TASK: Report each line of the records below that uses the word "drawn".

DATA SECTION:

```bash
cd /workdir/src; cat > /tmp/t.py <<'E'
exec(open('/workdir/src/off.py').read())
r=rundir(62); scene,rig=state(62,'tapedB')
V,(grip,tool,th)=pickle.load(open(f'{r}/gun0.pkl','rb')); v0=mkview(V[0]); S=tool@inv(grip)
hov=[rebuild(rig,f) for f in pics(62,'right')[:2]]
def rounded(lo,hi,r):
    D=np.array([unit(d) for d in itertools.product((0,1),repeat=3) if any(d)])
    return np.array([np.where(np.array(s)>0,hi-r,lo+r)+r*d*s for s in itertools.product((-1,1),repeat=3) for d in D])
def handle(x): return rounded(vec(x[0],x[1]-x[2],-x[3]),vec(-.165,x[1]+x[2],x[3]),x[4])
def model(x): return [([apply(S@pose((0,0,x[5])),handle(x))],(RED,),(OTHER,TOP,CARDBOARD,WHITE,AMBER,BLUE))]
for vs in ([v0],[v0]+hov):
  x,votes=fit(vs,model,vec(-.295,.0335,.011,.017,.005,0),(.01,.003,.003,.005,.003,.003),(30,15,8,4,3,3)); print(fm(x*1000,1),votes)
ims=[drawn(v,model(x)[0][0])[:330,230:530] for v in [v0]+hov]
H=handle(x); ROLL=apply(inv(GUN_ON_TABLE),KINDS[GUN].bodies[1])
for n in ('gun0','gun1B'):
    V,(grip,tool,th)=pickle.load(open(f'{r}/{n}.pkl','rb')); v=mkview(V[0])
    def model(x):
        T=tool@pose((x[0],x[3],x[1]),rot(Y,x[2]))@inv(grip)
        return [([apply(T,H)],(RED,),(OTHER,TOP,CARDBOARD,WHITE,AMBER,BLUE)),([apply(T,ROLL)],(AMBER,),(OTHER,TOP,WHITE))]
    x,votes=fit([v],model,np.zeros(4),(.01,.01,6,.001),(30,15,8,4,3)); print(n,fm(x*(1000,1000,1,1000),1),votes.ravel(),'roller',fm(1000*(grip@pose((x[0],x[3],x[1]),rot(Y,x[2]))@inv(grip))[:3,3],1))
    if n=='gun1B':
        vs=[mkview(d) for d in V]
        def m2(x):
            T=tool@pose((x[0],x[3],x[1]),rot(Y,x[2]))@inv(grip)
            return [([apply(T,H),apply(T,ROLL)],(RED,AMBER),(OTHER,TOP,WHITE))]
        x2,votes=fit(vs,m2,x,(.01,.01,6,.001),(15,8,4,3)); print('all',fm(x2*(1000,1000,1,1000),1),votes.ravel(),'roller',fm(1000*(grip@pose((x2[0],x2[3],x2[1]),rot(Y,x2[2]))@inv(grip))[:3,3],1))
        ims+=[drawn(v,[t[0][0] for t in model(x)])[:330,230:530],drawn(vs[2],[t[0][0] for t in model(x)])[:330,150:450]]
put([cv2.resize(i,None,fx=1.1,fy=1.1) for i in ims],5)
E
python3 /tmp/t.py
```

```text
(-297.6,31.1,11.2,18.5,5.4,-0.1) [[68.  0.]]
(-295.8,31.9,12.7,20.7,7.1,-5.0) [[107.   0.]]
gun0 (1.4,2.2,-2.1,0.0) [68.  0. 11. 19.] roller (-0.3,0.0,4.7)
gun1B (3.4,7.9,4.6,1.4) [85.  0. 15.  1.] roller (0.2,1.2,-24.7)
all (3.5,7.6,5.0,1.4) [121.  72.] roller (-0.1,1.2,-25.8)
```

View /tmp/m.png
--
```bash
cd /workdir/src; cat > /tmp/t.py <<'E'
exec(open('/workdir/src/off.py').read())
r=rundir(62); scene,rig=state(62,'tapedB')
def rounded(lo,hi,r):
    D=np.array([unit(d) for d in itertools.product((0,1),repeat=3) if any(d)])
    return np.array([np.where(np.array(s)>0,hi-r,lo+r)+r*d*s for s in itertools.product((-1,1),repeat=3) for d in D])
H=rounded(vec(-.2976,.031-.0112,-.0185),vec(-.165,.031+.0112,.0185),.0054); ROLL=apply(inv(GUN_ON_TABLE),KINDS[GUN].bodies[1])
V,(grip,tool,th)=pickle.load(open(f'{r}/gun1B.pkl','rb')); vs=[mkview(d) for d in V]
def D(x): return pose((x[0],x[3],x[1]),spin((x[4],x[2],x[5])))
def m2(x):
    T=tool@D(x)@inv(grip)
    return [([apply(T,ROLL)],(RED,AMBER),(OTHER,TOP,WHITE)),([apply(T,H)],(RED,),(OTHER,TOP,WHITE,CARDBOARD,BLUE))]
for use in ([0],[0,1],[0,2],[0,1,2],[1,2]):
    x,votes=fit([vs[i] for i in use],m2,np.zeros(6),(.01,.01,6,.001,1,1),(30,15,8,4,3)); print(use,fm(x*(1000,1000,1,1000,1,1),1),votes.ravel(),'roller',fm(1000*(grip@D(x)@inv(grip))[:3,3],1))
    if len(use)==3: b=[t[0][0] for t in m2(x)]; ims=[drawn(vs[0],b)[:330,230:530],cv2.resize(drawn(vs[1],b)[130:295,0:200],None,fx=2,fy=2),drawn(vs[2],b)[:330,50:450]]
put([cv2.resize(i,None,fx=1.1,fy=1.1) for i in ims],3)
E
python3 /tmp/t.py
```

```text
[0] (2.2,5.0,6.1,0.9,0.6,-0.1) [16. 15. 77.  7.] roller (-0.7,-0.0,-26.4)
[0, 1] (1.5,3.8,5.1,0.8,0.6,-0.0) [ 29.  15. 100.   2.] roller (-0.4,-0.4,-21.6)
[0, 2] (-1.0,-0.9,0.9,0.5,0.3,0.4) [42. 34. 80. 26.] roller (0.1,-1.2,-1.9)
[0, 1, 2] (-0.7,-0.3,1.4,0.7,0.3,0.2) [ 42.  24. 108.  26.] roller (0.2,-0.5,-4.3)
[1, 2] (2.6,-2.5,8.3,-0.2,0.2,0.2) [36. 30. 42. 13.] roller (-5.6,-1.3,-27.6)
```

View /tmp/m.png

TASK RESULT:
ims=[drawn(v,model(x)[0][0])[:330,230:530] for v in [v0]+hov]
        ims+=[drawn(v,[t[0][0] for t in model(x)])[:330,230:530],drawn(vs[2],[t[0][0] for t in model(x)])[:330,150:450]]
    if len(use)==3: b=[t[0][0] for t in m2(x)]; ims=[drawn(vs[0],b)[:330,230:530],cv2.resize(drawn(vs[1],b)[130:295,0:200],None,fx=2,fy=2),drawn(vs[2],b)[:330,50:450]]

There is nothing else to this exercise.